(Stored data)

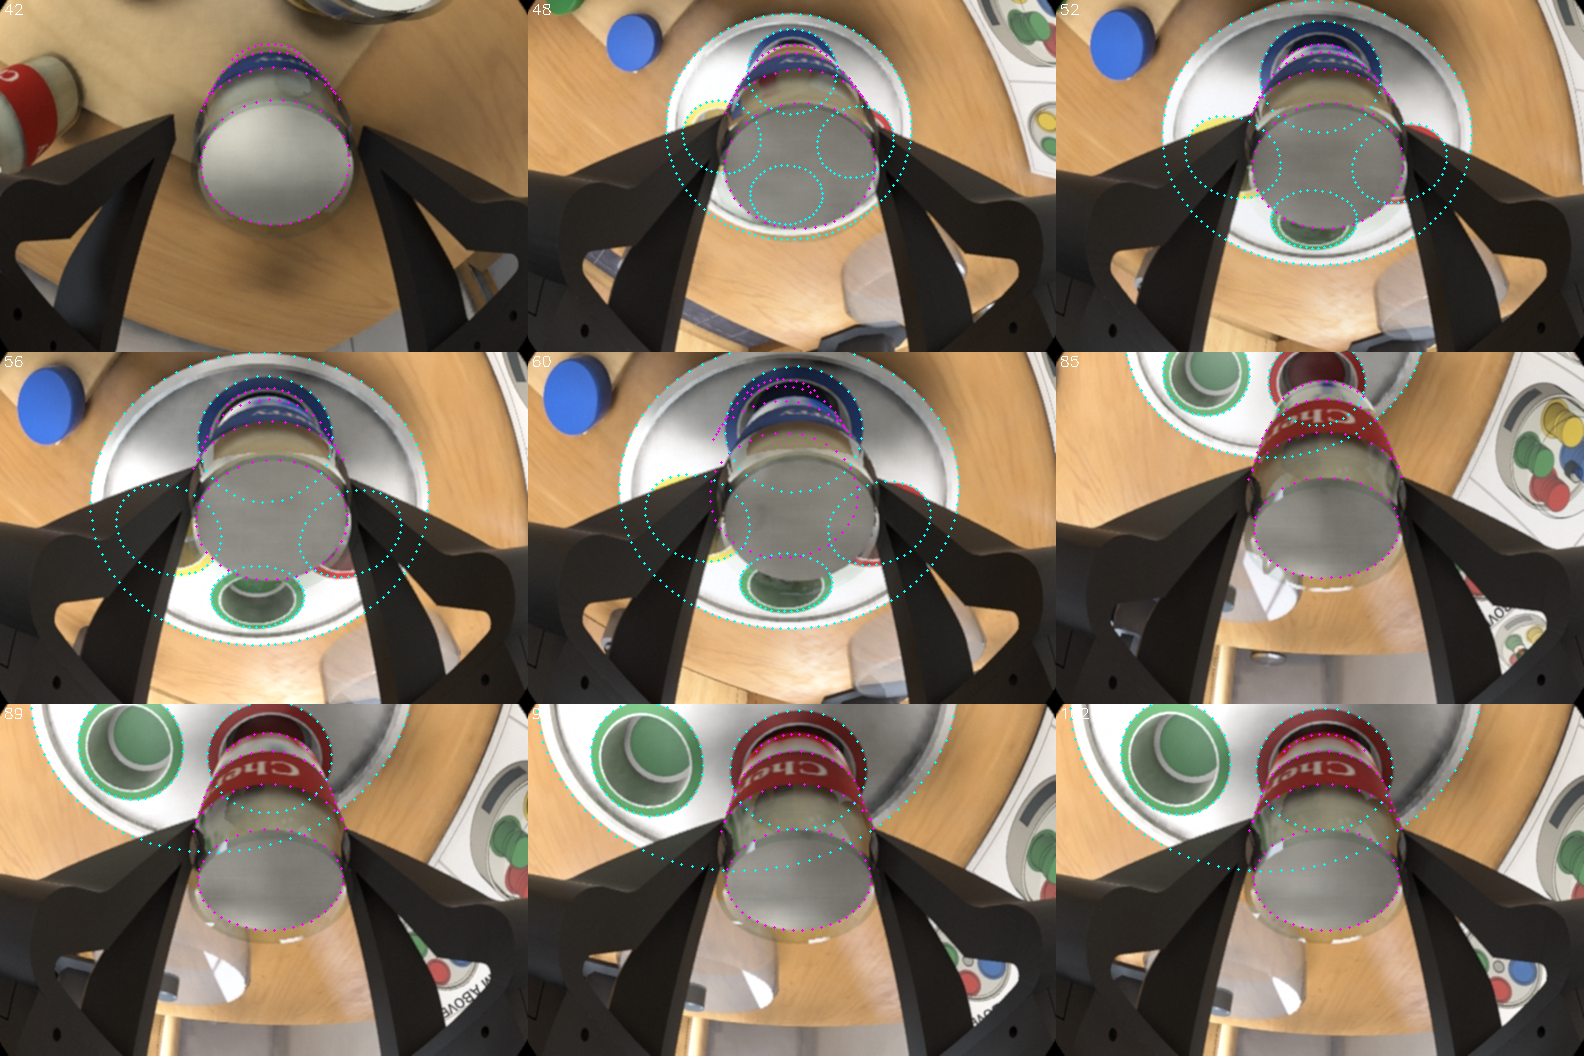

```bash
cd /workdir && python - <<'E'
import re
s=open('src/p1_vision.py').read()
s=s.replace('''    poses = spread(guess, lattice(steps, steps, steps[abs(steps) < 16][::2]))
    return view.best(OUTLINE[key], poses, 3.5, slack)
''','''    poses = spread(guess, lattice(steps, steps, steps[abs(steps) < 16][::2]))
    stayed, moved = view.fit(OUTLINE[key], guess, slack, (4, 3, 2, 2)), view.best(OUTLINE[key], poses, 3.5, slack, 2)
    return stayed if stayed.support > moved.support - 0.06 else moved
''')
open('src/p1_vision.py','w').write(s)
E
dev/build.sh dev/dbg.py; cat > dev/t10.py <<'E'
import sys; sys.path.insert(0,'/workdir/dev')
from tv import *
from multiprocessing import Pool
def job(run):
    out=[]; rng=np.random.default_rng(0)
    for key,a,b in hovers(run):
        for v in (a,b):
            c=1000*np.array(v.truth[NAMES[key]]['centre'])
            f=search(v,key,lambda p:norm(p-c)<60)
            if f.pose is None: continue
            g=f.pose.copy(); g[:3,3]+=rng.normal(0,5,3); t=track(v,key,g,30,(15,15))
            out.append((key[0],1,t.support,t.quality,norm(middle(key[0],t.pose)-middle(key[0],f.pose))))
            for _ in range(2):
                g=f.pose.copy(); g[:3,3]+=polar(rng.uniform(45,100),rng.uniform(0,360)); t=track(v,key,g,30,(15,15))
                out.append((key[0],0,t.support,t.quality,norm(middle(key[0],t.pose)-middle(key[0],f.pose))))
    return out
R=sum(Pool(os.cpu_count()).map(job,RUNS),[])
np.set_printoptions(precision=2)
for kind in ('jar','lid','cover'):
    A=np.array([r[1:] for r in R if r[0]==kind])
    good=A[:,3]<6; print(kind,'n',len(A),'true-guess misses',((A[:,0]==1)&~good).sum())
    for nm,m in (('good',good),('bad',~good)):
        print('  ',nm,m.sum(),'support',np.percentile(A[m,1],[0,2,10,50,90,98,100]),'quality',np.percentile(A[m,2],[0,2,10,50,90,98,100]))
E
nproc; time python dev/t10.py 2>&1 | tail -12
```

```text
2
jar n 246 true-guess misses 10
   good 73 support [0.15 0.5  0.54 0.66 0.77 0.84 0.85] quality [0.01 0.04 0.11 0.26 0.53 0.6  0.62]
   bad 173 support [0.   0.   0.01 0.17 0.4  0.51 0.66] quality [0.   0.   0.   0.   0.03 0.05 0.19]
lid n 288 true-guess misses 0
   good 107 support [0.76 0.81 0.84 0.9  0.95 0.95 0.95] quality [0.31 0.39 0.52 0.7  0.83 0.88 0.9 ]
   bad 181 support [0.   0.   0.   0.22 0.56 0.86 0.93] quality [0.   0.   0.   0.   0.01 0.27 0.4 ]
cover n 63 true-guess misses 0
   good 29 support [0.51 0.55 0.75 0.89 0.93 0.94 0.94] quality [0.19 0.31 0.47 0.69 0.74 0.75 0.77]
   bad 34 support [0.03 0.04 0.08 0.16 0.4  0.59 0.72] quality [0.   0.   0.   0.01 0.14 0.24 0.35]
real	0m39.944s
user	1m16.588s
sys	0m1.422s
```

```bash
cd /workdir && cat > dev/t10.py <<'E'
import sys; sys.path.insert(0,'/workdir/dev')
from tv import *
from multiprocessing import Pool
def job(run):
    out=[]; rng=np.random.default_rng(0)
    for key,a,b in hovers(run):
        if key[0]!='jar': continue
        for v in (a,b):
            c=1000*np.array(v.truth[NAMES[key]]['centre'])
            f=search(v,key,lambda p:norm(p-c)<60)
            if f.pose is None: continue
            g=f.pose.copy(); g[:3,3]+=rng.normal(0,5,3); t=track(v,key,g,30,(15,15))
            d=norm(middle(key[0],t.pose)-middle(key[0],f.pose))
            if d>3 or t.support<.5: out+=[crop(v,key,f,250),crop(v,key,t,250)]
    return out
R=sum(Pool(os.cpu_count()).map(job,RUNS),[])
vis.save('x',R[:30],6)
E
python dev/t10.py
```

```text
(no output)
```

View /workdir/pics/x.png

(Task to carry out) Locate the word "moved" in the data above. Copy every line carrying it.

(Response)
    stayed, moved = view.fit(OUTLINE[key], guess, slack, (4, 3, 2, 2)), view.best(OUTLINE[key], poses, 3.5, slack, 2)
    return stayed if stayed.support > moved.support - 0.06 else moved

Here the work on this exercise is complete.